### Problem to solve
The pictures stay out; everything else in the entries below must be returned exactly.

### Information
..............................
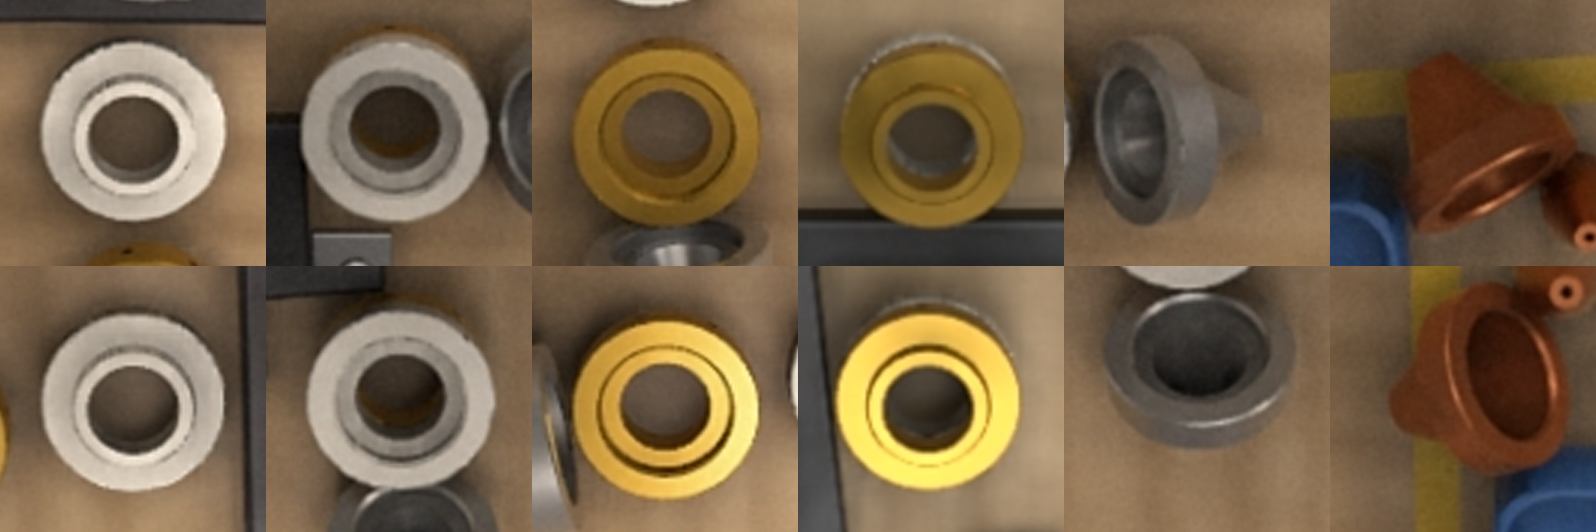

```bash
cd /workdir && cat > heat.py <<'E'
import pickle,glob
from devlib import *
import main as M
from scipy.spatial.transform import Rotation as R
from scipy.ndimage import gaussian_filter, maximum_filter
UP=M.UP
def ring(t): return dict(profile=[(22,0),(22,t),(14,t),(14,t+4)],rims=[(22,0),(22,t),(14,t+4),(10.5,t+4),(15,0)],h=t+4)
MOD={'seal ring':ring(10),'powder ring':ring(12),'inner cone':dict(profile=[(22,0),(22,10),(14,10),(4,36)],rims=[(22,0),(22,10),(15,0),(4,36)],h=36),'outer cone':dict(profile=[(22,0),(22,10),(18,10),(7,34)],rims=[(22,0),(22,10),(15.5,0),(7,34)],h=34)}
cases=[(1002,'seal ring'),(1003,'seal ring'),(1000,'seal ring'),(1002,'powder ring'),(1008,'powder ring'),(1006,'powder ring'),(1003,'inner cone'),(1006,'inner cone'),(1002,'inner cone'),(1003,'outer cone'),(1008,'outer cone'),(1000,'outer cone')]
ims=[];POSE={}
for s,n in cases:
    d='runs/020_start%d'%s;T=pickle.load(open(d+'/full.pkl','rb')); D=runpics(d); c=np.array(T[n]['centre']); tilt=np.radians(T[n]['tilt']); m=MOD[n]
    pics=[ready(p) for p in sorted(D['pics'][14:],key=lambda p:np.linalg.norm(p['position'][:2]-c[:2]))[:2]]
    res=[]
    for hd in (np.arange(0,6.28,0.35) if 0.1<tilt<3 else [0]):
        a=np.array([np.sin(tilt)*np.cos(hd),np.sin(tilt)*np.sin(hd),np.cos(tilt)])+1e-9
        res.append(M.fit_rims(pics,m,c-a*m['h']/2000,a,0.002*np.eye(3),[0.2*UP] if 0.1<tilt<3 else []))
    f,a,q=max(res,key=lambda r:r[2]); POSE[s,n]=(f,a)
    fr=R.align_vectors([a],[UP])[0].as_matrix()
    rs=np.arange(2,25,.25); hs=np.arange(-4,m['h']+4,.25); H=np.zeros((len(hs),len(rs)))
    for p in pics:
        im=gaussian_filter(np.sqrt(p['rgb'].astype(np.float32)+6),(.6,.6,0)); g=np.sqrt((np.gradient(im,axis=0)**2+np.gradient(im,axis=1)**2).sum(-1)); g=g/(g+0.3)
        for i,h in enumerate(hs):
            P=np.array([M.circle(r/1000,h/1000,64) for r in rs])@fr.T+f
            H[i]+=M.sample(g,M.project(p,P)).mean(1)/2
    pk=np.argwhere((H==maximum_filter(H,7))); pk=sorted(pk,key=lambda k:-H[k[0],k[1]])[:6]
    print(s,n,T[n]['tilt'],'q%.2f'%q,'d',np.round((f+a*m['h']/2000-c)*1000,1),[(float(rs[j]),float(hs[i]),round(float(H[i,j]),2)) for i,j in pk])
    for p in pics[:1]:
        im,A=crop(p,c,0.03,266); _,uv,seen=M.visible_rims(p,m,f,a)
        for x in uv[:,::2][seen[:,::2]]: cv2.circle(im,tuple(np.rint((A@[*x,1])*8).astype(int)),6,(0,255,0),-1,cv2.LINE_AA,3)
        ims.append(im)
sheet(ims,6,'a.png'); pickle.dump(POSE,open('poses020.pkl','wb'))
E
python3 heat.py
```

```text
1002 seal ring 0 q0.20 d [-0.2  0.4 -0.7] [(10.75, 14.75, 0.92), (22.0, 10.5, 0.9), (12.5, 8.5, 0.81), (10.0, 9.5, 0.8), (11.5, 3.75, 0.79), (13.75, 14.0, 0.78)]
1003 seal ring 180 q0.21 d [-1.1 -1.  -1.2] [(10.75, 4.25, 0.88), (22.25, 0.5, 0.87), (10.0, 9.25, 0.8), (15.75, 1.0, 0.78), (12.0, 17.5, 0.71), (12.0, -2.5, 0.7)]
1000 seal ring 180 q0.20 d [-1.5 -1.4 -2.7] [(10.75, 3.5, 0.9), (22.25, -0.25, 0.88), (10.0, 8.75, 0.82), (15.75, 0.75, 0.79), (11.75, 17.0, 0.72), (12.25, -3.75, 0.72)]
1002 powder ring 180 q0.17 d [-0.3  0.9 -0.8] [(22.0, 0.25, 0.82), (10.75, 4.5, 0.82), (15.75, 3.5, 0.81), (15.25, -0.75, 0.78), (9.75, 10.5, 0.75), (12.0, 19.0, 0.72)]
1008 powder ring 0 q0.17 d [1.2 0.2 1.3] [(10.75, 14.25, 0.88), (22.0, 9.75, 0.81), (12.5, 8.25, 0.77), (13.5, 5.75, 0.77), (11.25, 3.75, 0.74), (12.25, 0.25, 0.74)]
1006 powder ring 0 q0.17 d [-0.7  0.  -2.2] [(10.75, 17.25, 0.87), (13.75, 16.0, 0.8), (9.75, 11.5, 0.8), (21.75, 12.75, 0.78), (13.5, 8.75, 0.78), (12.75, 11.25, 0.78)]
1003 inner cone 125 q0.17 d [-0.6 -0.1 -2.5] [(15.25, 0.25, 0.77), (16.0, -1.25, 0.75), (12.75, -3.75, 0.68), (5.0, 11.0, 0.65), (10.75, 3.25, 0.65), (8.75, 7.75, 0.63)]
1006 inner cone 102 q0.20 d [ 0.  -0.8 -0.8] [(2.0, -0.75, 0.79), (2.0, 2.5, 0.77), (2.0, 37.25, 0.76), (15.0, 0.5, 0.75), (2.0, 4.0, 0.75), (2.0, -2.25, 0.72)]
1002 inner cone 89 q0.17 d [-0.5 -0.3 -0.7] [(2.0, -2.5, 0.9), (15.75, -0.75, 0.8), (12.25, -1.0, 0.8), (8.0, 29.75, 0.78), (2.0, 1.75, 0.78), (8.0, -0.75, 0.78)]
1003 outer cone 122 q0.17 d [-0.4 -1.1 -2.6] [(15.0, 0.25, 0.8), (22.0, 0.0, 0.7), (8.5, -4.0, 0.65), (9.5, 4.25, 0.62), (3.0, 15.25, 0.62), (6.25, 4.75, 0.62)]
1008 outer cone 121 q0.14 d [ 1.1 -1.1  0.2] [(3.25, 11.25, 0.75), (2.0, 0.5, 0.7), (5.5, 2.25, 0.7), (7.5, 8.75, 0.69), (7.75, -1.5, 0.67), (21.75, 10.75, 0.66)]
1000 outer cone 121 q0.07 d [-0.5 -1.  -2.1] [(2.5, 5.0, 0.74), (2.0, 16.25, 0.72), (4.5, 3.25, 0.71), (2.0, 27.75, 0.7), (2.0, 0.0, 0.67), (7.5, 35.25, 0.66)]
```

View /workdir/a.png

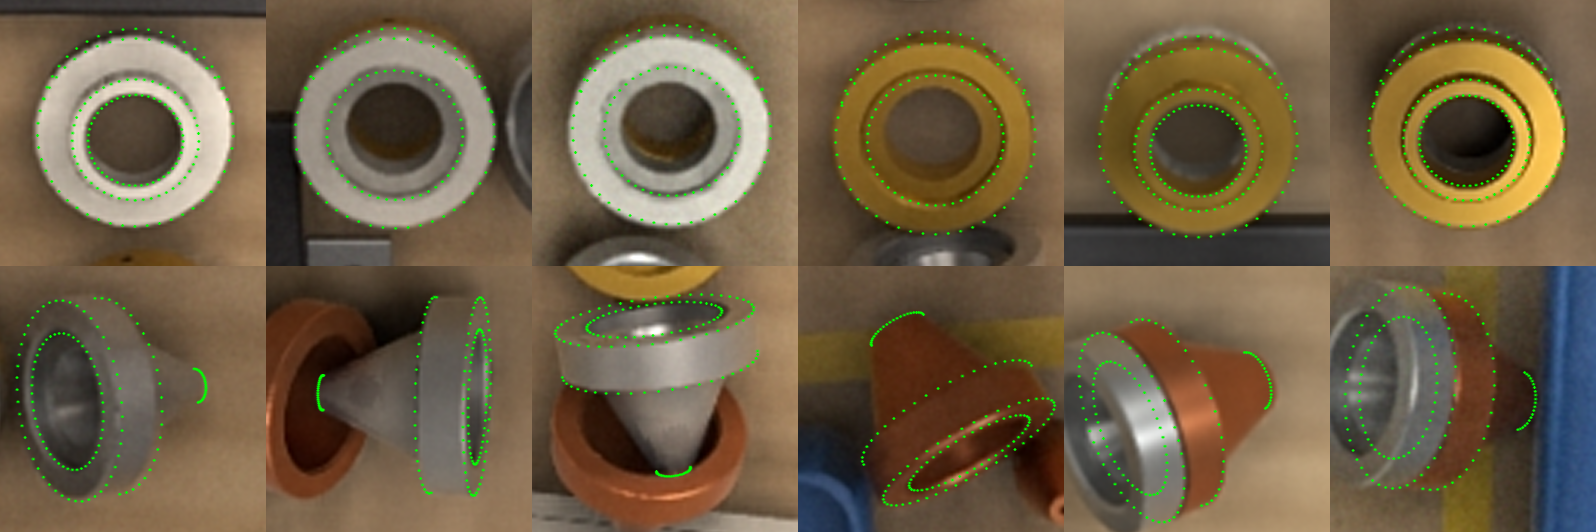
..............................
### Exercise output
```bash
cd /workdir && cat > heat.py <<'E'
import pickle,glob
from devlib import *
import main as M
from scipy.spatial.transform import Rotation as R
from scipy.ndimage import gaussian_filter, maximum_filter
UP=M.UP
def ring(t): return dict(profile=[(22,0),(22,t),(14,t),(14,t+4)],rims=[(22,0),(22,t),(14,t+4),(10.5,t+4),(15,0)],h=t+4)
MOD={'seal ring':ring(10),'powder ring':ring(12),'inner cone':dict(profile=[(22,0),(22,10),(14,10),(4,36)],rims=[(22,0),(22,10),(15,0),(4,36)],h=36),'outer cone':dict(profile=[(22,0),(22,10),(18,10),(7,34)],rims=[(22,0),(22,10),(15.5,0),(7,34)],h=34)}
cases=[(1002,'seal ring'),(1003,'seal ring'),(1000,'seal ring'),(1002,'powder ring'),(1008,'powder ring'),(1006,'powder ring'),(1003,'inner cone'),(1006,'inner cone'),(1002,'inner cone'),(1003,'outer cone'),(1008,'outer cone'),(1000,'outer cone')]
ims=[];POSE={}
for s,n in cases:
    d='runs/020_start%d'%s;T=pickle.load(open(d+'/full.pkl','rb')); D=runpics(d); c=np.array(T[n]['centre']); tilt=np.radians(T[n]['tilt']); m=MOD[n]
    pics=[ready(p) for p in sorted(D['pics'][14:],key=lambda p:np.linalg.norm(p['position'][:2]-c[:2]))[:2]]
    res=[]
    for hd in (np.arange(0,6.28,0.35) if 0.1<tilt<3 else [0]):
        a=np.array([np.sin(tilt)*np.cos(hd),np.sin(tilt)*np.sin(hd),np.cos(tilt)])+1e-9
        res.append(M.fit_rims(pics,m,c-a*m['h']/2000,a,0.002*np.eye(3),[0.2*UP] if 0.1<tilt<3 else []))
    f,a,q=max(res,key=lambda r:r[2]); POSE[s,n]=(f,a)
    fr=R.align_vectors([a],[UP])[0].as_matrix()
    rs=np.arange(2,25,.25); hs=np.arange(-4,m['h']+4,.25); H=np.zeros((len(hs),len(rs)))
    for p in pics:
        im=gaussian_filter(np.sqrt(p['rgb'].astype(np.float32)+6),(.6,.6,0)); g=np.sqrt((np.gradient(im,axis=0)**2+np.gradient(im,axis=1)**2).sum(-1)); g=g/(g+0.3)
        for i,h in enumerate(hs):
            P=np.array([M.circle(r/1000,h/1000,64) for r in rs])@fr.T+f
            H[i]+=M.sample(g,M.project(p,P)).mean(1)/2
    pk=np.argwhere((H==maximum_filter(H,7))); pk=sorted(pk,key=lambda k:-H[k[0],k[1]])[:6]
    print(s,n,T[n]['tilt'],'q%.2f'%q,'d',np.round((f+a*m['h']/2000-c)*1000,1),[(float(rs[j]),float(hs[i]),round(float(H[i,j]),2)) for i,j in pk])
    for p in pics[:1]:
        im,A=crop(p,c,0.03,266); _,uv,seen=M.visible_rims(p,m,f,a)
        for x in uv[:,::2][seen[:,::2]]: cv2.circle(im,tuple(np.rint((A@[*x,1])*8).astype(int)),6,(0,255,0),-1,cv2.LINE_AA,3)
        ims.append(im)
sheet(ims,6,'a.png'); pickle.dump(POSE,open('poses020.pkl','wb'))
E
python3 heat.py
```

```text
1002 seal ring 0 q0.20 d [-0.2  0.4 -0.7] [(10.75, 14.75, 0.92), (22.0, 10.5, 0.9), (12.5, 8.5, 0.81), (10.0, 9.5, 0.8), (11.5, 3.75, 0.79), (13.75, 14.0, 0.78)]
1003 seal ring 180 q0.21 d [-1.1 -1.  -1.2] [(10.75, 4.25, 0.88), (22.25, 0.5, 0.87), (10.0, 9.25, 0.8), (15.75, 1.0, 0.78), (12.0, 17.5, 0.71), (12.0, -2.5, 0.7)]
1000 seal ring 180 q0.20 d [-1.5 -1.4 -2.7] [(10.75, 3.5, 0.9), (22.25, -0.25, 0.88), (10.0, 8.75, 0.82), (15.75, 0.75, 0.79), (11.75, 17.0, 0.72), (12.25, -3.75, 0.72)]
1002 powder ring 180 q0.17 d [-0.3  0.9 -0.8] [(22.0, 0.25, 0.82), (10.75, 4.5, 0.82), (15.75, 3.5, 0.81), (15.25, -0.75, 0.78), (9.75, 10.5, 0.75), (12.0, 19.0, 0.72)]
1008 powder ring 0 q0.17 d [1.2 0.2 1.3] [(10.75, 14.25, 0.88), (22.0, 9.75, 0.81), (12.5, 8.25, 0.77), (13.5, 5.75, 0.77), (11.25, 3.75, 0.74), (12.25, 0.25, 0.74)]
1006 powder ring 0 q0.17 d [-0.7  0.  -2.2] [(10.75, 17.25, 0.87), (13.75, 16.0, 0.8), (9.75, 11.5, 0.8), (21.75, 12.75, 0.78), (13.5, 8.75, 0.78), (12.75, 11.25, 0.78)]
1003 inner cone 125 q0.17 d [-0.6 -0.1 -2.5] [(15.25, 0.25, 0.77), (16.0, -1.25, 0.75), (12.75, -3.75, 0.68), (5.0, 11.0, 0.65), (10.75, 3.25, 0.65), (8.75, 7.75, 0.63)]
1006 inner cone 102 q0.20 d [ 0.  -0.8 -0.8] [(2.0, -0.75, 0.79), (2.0, 2.5, 0.77), (2.0, 37.25, 0.76), (15.0, 0.5, 0.75), (2.0, 4.0, 0.75), (2.0, -2.25, 0.72)]
1002 inner cone 89 q0.17 d [-0.5 -0.3 -0.7] [(2.0, -2.5, 0.9), (15.75, -0.75, 0.8), (12.25, -1.0, 0.8), (8.0, 29.75, 0.78), (2.0, 1.75, 0.78), (8.0, -0.75, 0.78)]
1003 outer cone 122 q0.17 d [-0.4 -1.1 -2.6] [(15.0, 0.25, 0.8), (22.0, 0.0, 0.7), (8.5, -4.0, 0.65), (9.5, 4.25, 0.62), (3.0, 15.25, 0.62), (6.25, 4.75, 0.62)]
1008 outer cone 121 q0.14 d [ 1.1 -1.1  0.2] [(3.25, 11.25, 0.75), (2.0, 0.5, 0.7), (5.5, 2.25, 0.7), (7.5, 8.75, 0.69), (7.75, -1.5, 0.67), (21.75, 10.75, 0.66)]
1000 outer cone 121 q0.07 d [-0.5 -1.  -2.1] [(2.5, 5.0, 0.74), (2.0, 16.25, 0.72), (4.5, 3.25, 0.71), (2.0, 27.75, 0.7), (2.0, 0.0, 0.67), (7.5, 35.25, 0.66)]
```

View /workdir/a.png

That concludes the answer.